Luis Heiniger et son épouse Bertha Heiniger, propriétaires de la bijouterie "La Perla", sont également des étrangers d'origine suisse qui se sont installés dans la ville au début du XXe siècle, se forgeant une grande réputation dans le domaine de l'horlogerie. Associés au Ferrocarril de Antioquia, ils ont produit une série de montres qui, aujourd'hui encore, jouissent d'une qualité légitime et sont précieusement conservées par les héritiers de ceux qui ont possédé l'une d'entre elles.

Figure 1. https://www.elcolombiano.com/blogs/casillerodeletras/wp-content/uploads/2012/12/La-Perla.jpg (consulté le 15 octobre 2022)

La présence de la communauté suisse a également donné naissance à une étape sportive fondamentale dans l'histoire du département. "En 1912, deux commerçants suisses : Jorge Herzig, a suivi une formation en éducation physique à Paris (France) et en sciences de l'éducation à Paris (France). John HeinigerLe premier club de football de la ville a été fondé par le jeune homme, qui était aussi un sportif et un connaisseur des règles du football : Sporting Foot-Ball Club".[3].

Le secteur alimentaire est également un autre domaine de l'économie et de l'industrie dans lequel la présence suisse a été pionnière.

En 1916, les Suisses Ernesto Vogt et Marcelo Vullerrnier figurent parmi les fondateurs de la Fábrica de Galletas y Confites El Papagayo, en tant qu'associés industriels. Cette entreprise a fusionné quelques années plus tard avec la Fábrica de Confites y Bombones de Chocolate Dux, qui a donné naissance à Noel S.A. à Medellín.[4].

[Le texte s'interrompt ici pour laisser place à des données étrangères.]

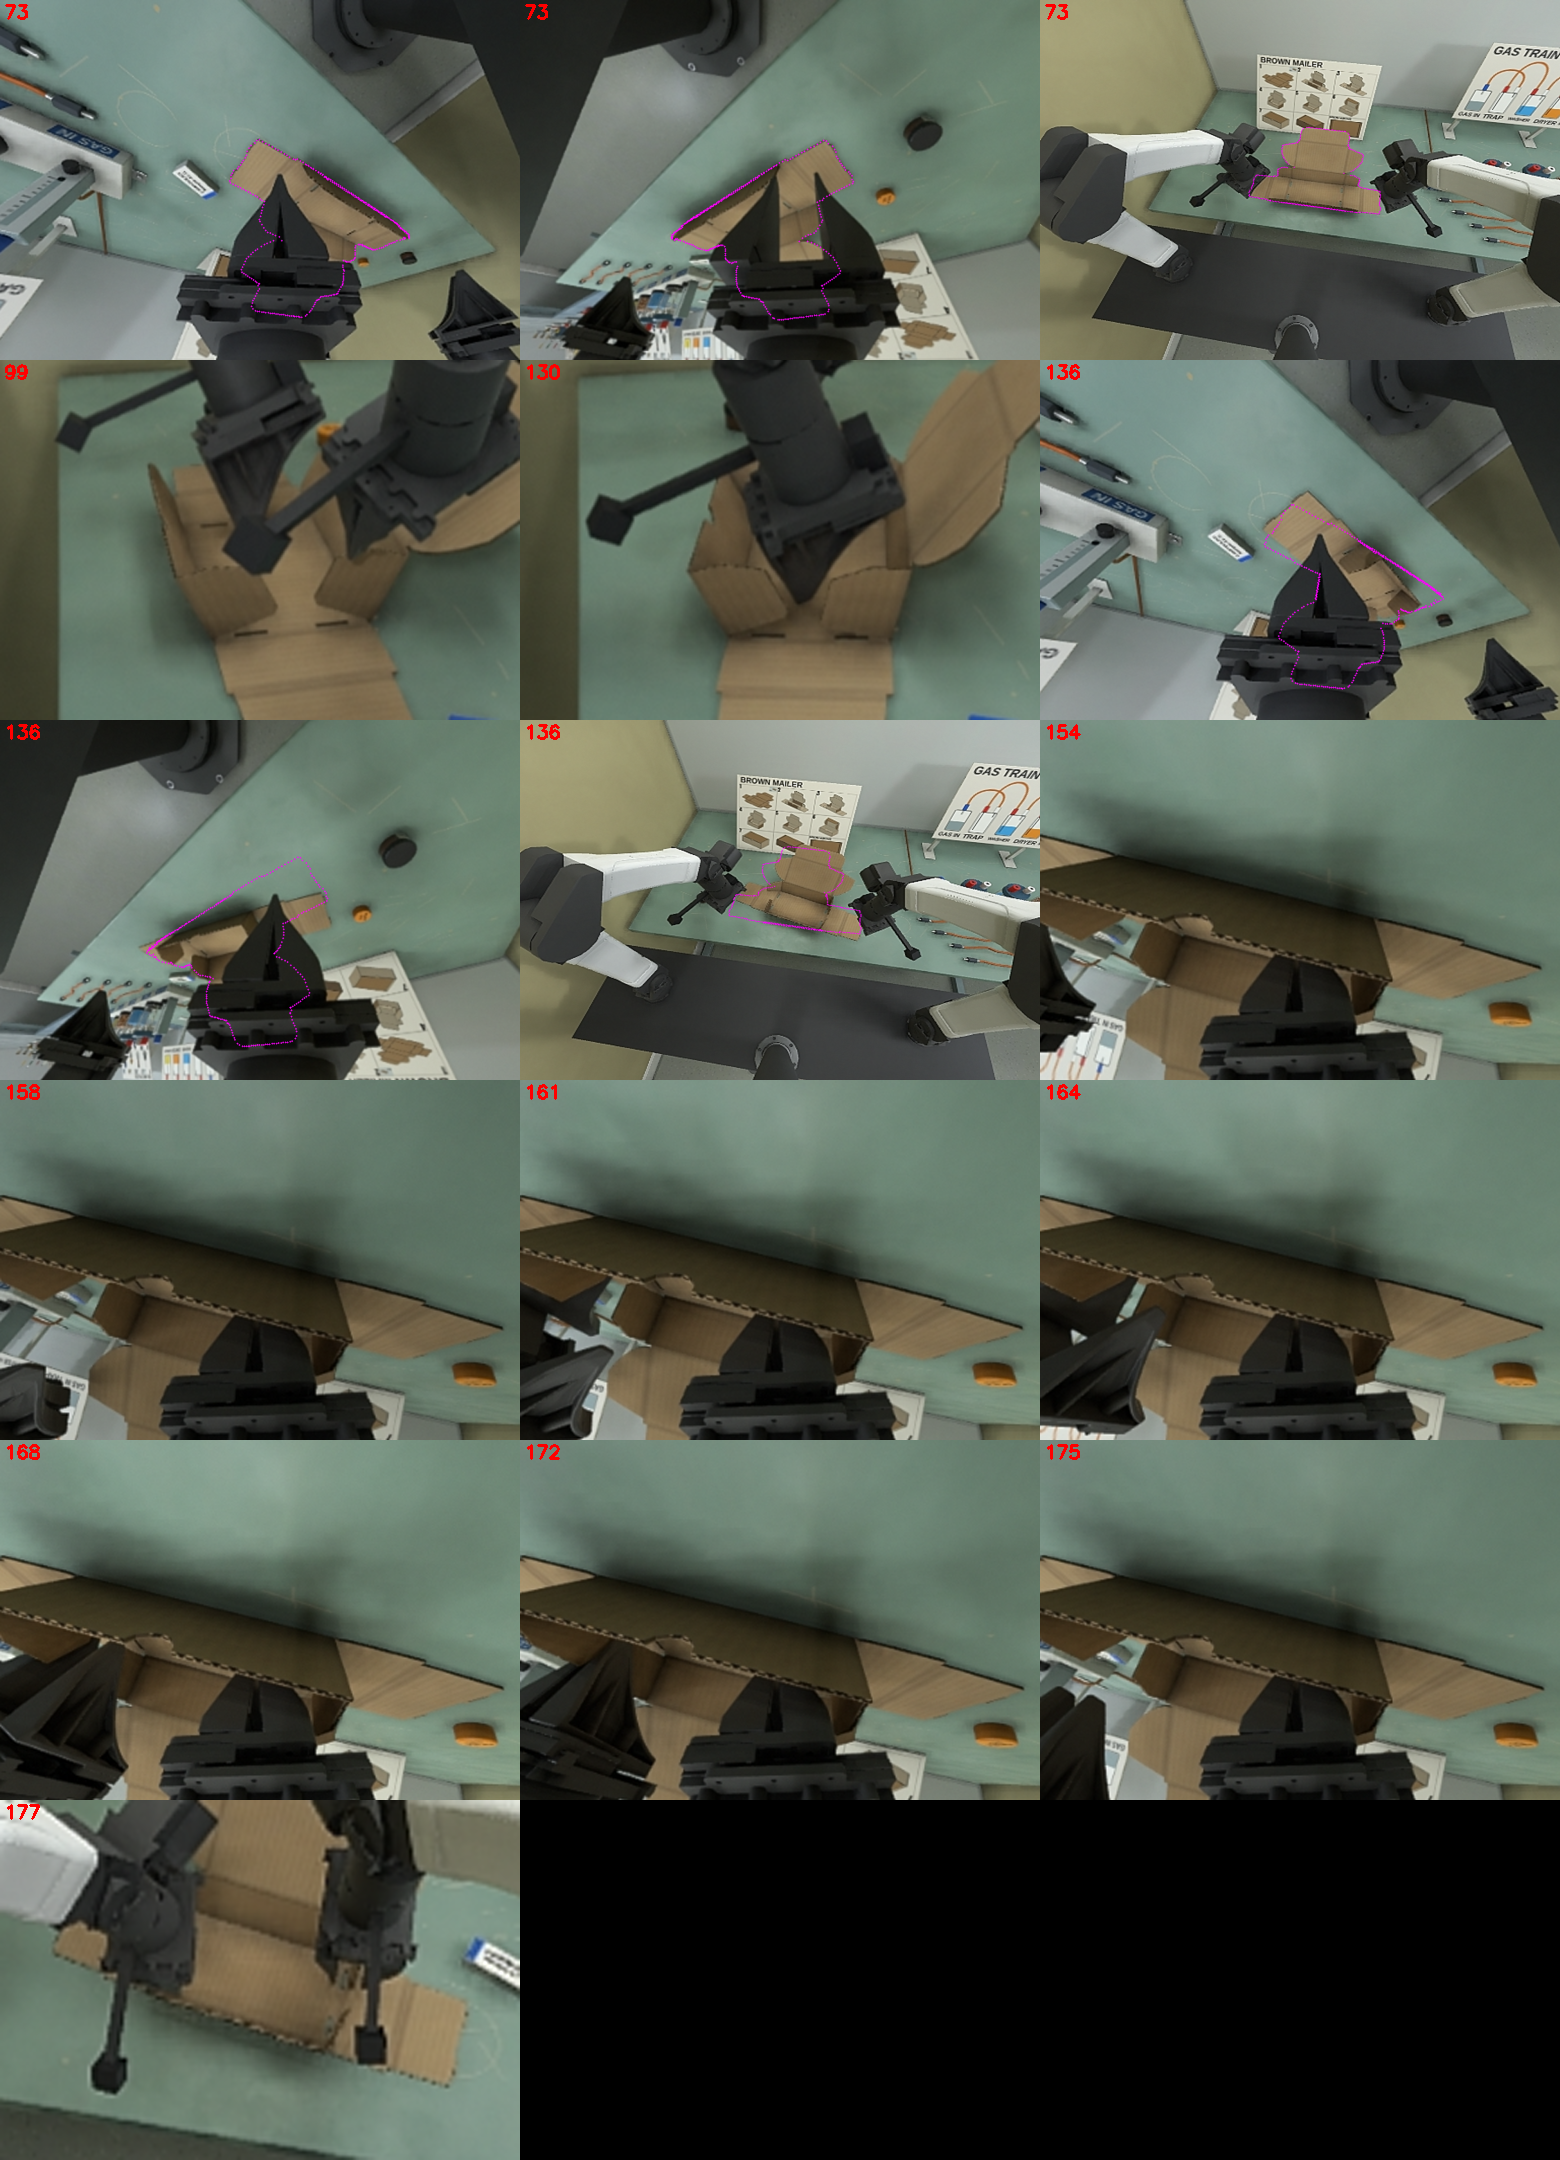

Cependant, les produits alimentaires manufacturés et la construction croissante d'une modernité à Medellín, qui a vu le passage d'une ville à une métropole, ont permis de commencer à consommer plus fréquemment des biens et des services d'une nature différente. C'est ainsi qu'est née l'une des références les plus importantes de la culture gastronomique de Paisa :

En 1930, le Suisse Enrique Baer ouvre l'Astor Tea Salon à Medellín, en Colombie, où il était arrivé quelques années plus tôt pour travailler comme technicien en pâtisserie dans une chocolaterie. Dès le début, Don Enrique et son épouse Anny Gippert sont chargés de superviser la précision des processus et la qualité des produits proposés dans leur nouveau salon de thé Astor, dans un petit local de la Carrera Junín, l'épicentre social et commercial de la ville, avec cinq tables, dix employés et un équipement modeste et rudimentaire, compensé par les vastes connaissances de son propriétaire. [...] Sa clientèle se composait principalement des résidents européens de Medellín, fidèles depuis le début, et des membres les plus mondains de la société qui, après s'être promenés dans les rues pavées de la Carrera Junín ou avoir visité ses élégantes boutiques, venaient se régaler des délices d'El Astor ou acheter des confiseries raffinées pour les rapporter chez eux.[5].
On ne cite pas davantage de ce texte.